Cette citation donne pas mal le ton au contenu du film, en ce sens que malgré les innombrables événements racistes racontés, la communauté Noire de Montréal a survécu par l’entraide, la musique et la solidarité.
L’entraide est évidente du fait d’une proximité des familles dans le même quartier. On peut facilement qualifier l’endroit de ghetto, mais le film nous fait bien comprendre la nécessité de cette proximité.
Puis, on décrit aussi les belles années des boîtes de nuit de Montréal, les Oscar Peterson, les Oliver Jones, aussi, les artistes de passage comme la grande Ella Fitzgerald et Dizzy Gillespie (spectacle au Rising Sun sur Saint-Antoine auquel j’ai assisté en 1980).
J’ai trouvé ce film honnête, en ce sens qu’il veut visiblement nous faire sentir la misère humaine de la communauté Noire depuis des décennies en incluant maintenant, mais nous montre aussi la force, le talent et l’humour de ces braves gens. On danse à claquettes, on joue des instruments, on montre celui qui a été le plus rapide au Canada en course à pied.
L’injustice est bien illustrée et racontée : les hommes Noirs qui travaillaient pour le Canadien Pacifique à l’époque n’étaient toujours que des porteurs, jamais de poste plus intéressant. Des arrestations par centaines effectuées par les policiers de Montréal, simplement parce que la peau n’est pas de la bonne couleur, puis relâchés au poste. Des bras cassés, aussi, cette jeune femme qui a voulu s’interposer lors de l’arrestation d’un ami vit depuis avec une plaque et des vis dans son corps et une douleur permanente.

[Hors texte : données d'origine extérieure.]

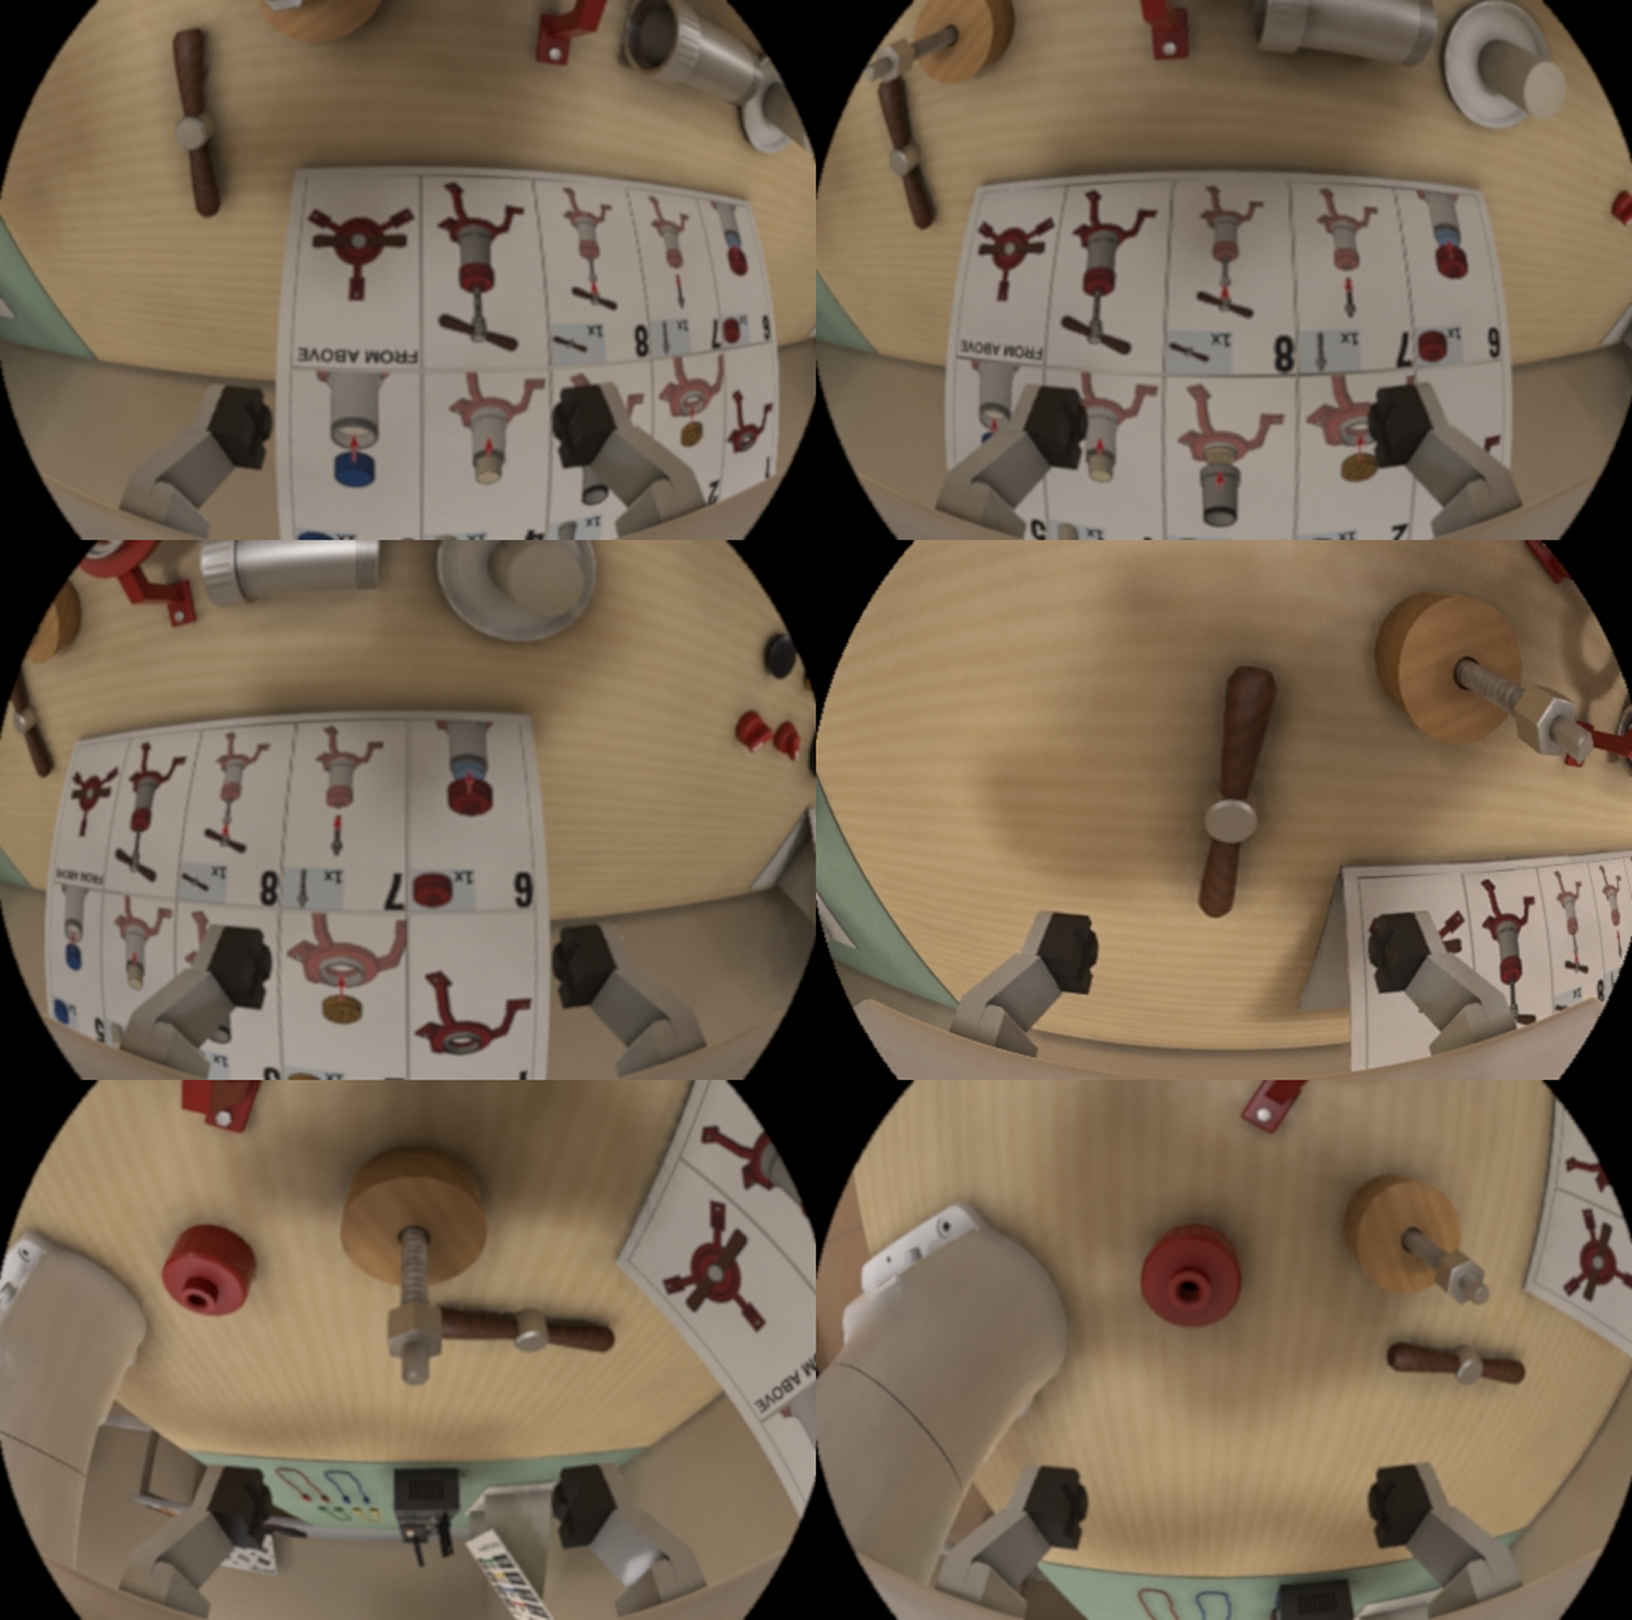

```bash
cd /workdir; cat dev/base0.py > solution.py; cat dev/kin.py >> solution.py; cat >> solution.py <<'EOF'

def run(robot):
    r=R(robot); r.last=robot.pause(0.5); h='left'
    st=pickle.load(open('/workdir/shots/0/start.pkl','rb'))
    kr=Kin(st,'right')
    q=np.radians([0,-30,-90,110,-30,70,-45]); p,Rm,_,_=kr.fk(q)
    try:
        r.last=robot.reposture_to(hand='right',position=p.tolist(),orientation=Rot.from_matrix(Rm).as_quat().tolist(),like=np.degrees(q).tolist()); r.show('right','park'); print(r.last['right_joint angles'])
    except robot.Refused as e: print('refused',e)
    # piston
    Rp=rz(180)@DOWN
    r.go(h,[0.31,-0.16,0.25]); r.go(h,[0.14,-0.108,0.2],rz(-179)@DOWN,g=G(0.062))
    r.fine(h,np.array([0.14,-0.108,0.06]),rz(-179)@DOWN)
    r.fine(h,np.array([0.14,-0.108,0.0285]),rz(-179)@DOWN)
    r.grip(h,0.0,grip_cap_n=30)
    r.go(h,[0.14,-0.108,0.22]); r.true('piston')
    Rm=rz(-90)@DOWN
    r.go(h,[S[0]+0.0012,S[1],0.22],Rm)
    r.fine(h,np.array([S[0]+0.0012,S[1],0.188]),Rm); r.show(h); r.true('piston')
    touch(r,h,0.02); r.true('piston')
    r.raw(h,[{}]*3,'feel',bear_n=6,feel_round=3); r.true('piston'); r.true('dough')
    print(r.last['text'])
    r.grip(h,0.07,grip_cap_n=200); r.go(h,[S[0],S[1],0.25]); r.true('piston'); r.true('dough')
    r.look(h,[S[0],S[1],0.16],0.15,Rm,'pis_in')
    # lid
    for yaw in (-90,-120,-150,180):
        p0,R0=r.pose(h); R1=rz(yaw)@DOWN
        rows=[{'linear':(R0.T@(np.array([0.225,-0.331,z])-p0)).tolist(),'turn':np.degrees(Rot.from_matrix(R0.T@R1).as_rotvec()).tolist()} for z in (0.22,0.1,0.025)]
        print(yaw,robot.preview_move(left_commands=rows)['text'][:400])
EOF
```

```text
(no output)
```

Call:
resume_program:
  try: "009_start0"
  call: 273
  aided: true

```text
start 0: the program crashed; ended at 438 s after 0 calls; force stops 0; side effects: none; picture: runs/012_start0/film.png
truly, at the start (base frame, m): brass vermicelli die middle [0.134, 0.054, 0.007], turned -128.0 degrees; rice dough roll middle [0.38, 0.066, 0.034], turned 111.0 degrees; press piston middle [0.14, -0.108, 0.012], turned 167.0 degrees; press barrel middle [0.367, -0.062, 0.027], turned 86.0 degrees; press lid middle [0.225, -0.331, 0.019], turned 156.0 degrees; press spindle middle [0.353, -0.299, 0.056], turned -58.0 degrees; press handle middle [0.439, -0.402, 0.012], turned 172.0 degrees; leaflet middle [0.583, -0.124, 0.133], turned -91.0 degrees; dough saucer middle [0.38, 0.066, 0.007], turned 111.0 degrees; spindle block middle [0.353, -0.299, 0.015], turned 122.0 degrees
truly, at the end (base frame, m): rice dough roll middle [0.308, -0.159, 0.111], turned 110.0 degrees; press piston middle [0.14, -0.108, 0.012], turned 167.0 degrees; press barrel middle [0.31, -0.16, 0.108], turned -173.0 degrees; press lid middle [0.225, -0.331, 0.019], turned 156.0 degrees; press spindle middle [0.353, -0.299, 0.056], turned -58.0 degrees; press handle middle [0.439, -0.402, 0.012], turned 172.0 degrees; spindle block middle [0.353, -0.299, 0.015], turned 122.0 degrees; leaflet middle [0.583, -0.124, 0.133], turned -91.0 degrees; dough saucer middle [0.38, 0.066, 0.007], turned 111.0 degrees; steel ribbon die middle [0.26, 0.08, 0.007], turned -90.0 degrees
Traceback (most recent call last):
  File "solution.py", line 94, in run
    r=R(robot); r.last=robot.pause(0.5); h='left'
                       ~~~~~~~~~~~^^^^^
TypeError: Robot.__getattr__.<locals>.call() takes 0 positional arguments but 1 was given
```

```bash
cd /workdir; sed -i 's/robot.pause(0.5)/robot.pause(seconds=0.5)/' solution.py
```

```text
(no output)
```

« Le racisme n’est pas agréable du tout! »
Des petites choses pour nous, les Blancs, mais qui font mal aux Noirs, aussi banales que les réglisses noires que l’on appelle des négresses.
La visite de Nelson Mandela à l’église Union Unie est bien soulignée. Ils se font tuer et continuent à chanter la gloire de Dieu.
Alors donc, Jackie Robinson a eu le privilège d’être accueilli en héros par les Blancs, mais c’est parce qu’il était bon, un des meilleurs. Mais il a quand même tracé la voie à une certaine ouverture d’esprit pour les générations futures. Ce film nous montre par contre qu’il y a toujours beaucoup de chemin à faire pour atteindre l’égalité des droits pour tous.
Le film est offert en deux versions originales : avec une narration en anglais, sous-titré en français; et avec une narration en français, sous-titré en anglais.
Ah oui… À voir pour remettre en question le profilage racial, M Legault.